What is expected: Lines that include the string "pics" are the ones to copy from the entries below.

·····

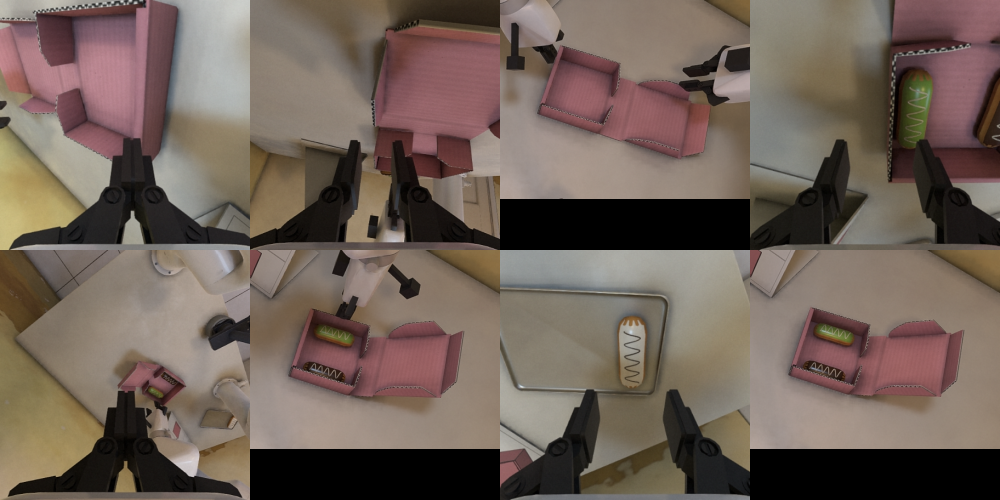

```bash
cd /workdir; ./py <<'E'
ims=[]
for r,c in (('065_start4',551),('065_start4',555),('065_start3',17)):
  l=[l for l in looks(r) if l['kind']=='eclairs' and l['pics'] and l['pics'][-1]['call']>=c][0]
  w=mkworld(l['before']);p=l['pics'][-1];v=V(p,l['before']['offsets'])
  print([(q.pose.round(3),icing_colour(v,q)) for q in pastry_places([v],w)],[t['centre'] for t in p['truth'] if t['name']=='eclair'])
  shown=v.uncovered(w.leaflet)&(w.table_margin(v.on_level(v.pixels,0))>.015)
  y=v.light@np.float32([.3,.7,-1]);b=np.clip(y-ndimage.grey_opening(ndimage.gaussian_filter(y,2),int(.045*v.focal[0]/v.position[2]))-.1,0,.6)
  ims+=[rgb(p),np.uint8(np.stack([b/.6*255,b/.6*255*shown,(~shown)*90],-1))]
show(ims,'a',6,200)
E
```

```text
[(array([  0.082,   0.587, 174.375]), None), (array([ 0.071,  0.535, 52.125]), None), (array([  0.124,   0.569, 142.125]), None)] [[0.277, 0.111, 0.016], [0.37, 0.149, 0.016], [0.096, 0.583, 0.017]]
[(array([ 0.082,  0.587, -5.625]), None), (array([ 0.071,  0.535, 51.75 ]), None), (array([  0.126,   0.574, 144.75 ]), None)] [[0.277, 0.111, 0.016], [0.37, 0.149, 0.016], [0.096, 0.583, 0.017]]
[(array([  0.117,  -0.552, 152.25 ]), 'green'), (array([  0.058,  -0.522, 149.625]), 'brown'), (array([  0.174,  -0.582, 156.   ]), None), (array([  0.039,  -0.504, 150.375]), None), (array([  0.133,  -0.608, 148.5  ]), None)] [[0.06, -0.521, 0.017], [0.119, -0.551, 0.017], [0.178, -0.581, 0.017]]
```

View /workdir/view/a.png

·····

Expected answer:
  l=[l for l in looks(r) if l['kind']=='eclairs' and l['pics'] and l['pics'][-1]['call']>=c][0]
  w=mkworld(l['before']);p=l['pics'][-1];v=V(p,l['before']['offsets'])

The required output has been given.